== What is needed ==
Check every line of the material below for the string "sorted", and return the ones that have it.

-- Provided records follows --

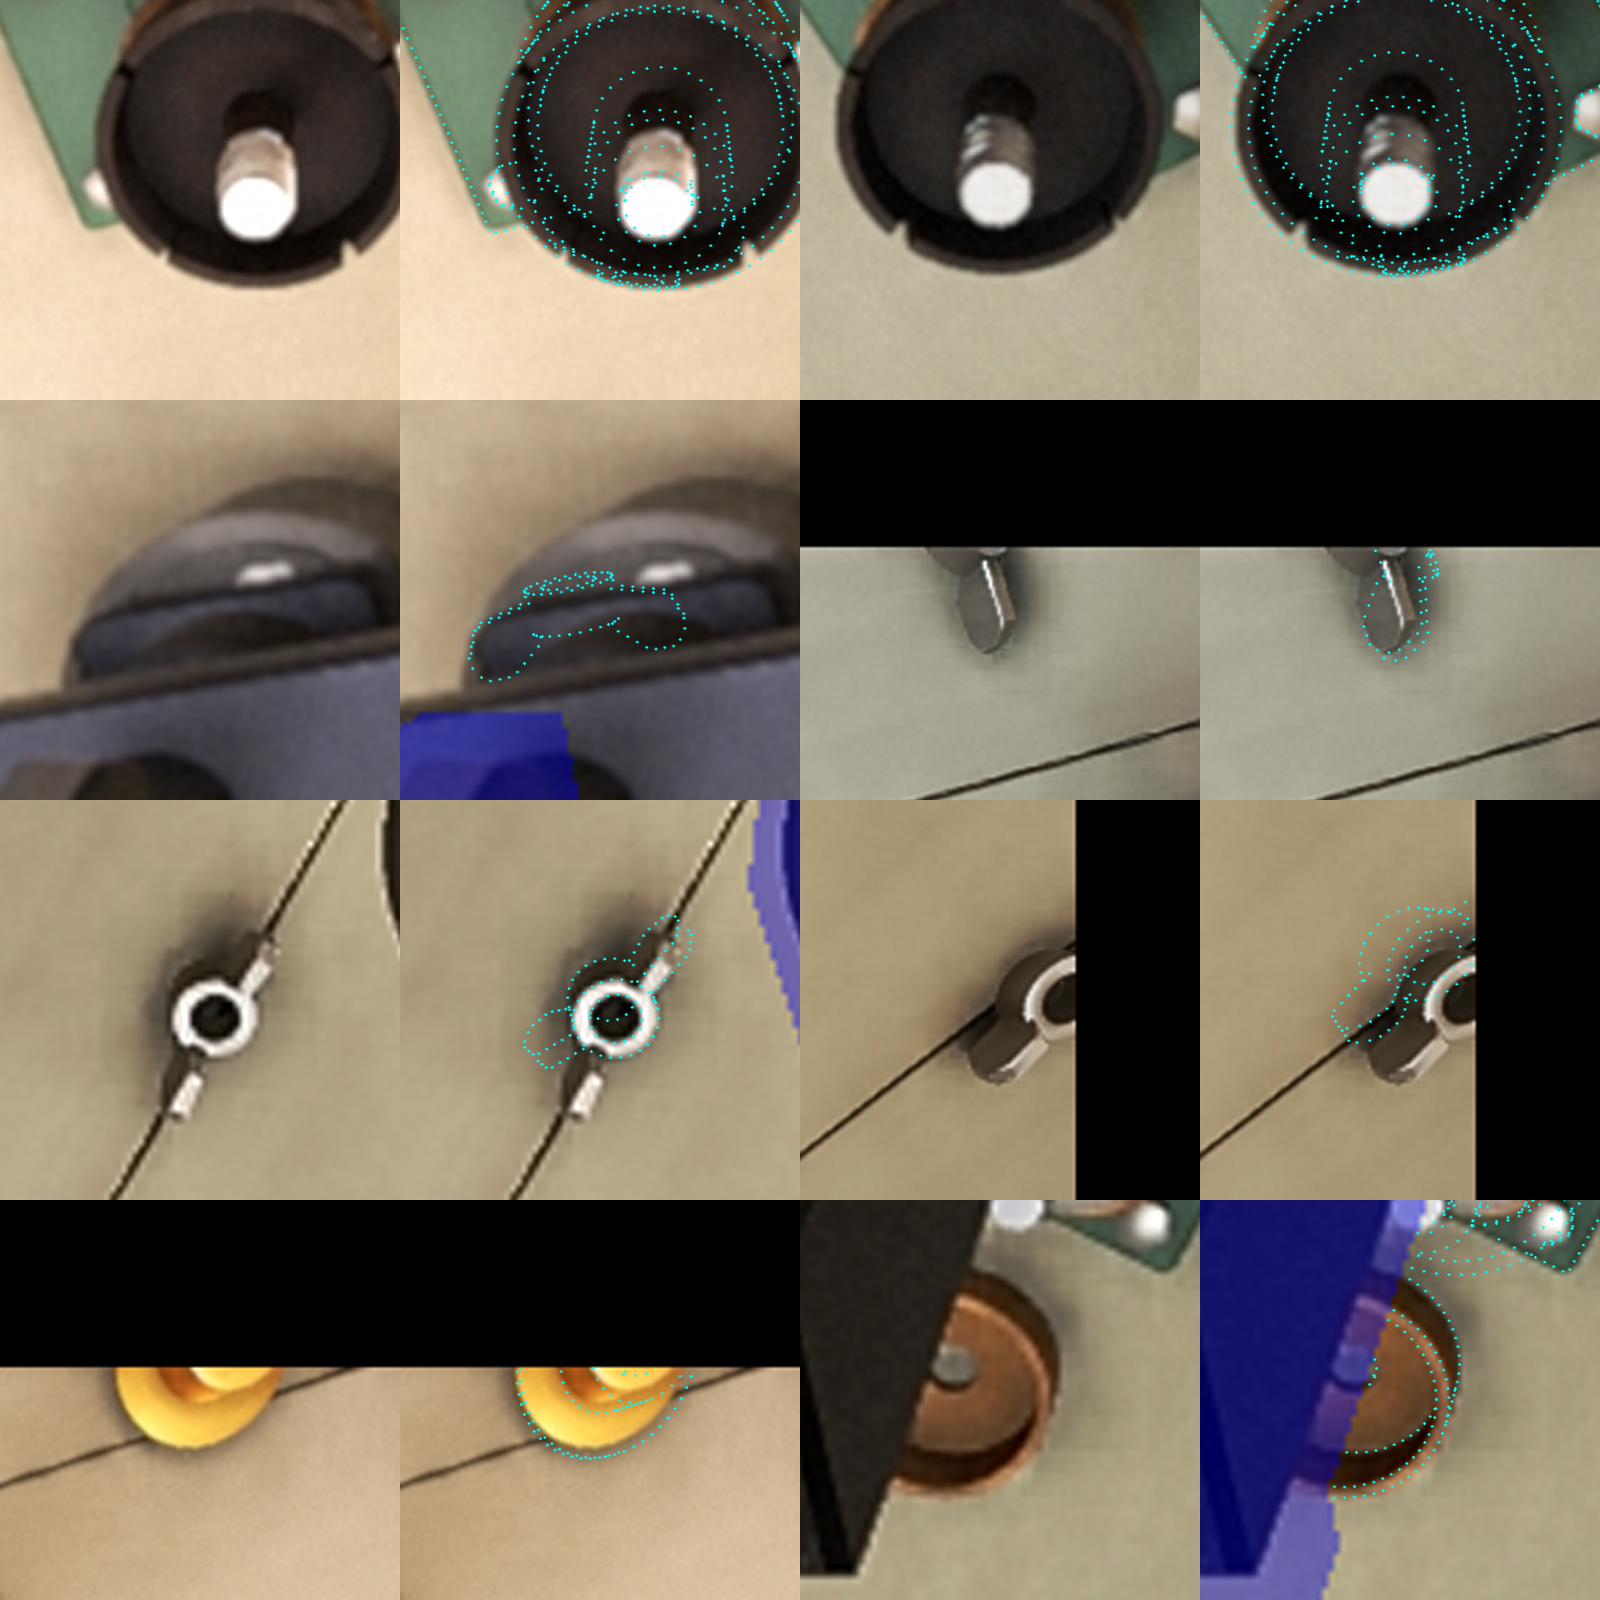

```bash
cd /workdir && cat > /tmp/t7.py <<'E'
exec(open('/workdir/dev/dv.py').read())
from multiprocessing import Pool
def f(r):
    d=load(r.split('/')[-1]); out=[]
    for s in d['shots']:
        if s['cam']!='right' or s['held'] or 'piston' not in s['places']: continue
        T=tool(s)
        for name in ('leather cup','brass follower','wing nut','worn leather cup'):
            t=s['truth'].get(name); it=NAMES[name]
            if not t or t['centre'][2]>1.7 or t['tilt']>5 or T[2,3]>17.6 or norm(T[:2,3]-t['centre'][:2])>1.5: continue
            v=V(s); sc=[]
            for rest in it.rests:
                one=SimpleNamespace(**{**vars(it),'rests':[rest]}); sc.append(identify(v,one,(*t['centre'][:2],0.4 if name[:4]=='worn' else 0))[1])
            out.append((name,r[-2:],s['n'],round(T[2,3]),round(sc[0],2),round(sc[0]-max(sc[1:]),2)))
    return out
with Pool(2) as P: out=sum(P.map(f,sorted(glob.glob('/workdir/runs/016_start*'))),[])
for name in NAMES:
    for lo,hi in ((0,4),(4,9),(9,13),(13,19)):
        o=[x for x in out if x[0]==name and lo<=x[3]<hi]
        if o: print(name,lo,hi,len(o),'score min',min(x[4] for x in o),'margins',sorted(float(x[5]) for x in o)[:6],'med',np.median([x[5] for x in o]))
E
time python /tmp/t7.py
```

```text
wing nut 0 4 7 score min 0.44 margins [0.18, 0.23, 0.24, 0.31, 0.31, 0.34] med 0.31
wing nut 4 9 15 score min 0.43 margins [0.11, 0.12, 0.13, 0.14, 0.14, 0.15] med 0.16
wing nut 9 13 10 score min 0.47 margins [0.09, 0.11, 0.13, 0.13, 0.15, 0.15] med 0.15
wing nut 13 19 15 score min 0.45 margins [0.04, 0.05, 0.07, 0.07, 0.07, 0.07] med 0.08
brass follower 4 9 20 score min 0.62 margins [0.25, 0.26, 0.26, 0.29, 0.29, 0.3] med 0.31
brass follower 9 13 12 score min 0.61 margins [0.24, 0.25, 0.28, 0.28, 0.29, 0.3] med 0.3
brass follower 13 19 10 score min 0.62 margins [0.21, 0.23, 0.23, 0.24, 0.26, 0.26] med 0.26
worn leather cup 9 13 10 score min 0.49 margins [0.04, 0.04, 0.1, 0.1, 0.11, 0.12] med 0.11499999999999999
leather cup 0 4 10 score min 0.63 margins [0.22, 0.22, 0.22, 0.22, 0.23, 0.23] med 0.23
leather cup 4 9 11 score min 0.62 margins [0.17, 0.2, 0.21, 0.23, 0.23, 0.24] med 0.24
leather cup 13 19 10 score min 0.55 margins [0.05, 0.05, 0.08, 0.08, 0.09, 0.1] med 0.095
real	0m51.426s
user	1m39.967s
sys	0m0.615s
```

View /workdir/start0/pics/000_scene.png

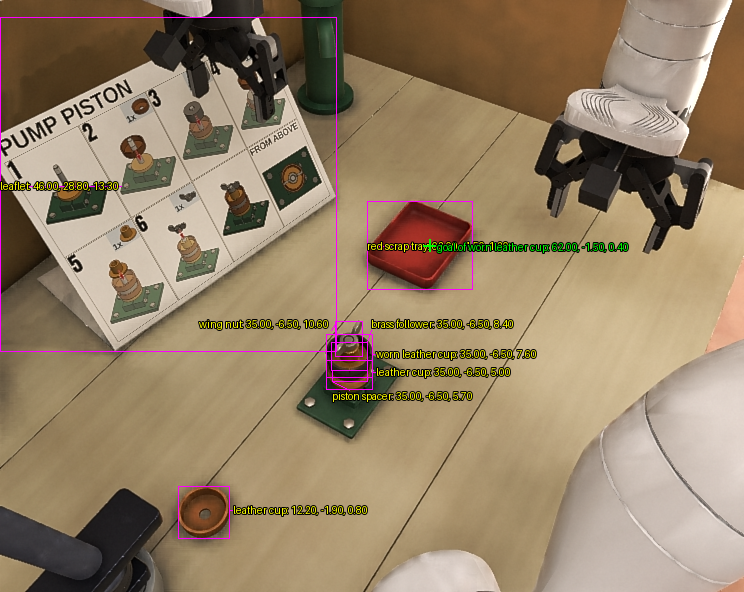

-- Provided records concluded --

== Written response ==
with Pool(2) as P: out=sum(P.map(f,sorted(glob.glob('/workdir/runs/016_start*'))),[])
        if o: print(name,lo,hi,len(o),'score min',min(x[4] for x in o),'margins',sorted(float(x[5]) for x in o)[:6],'med',np.median([x[5] for x in o]))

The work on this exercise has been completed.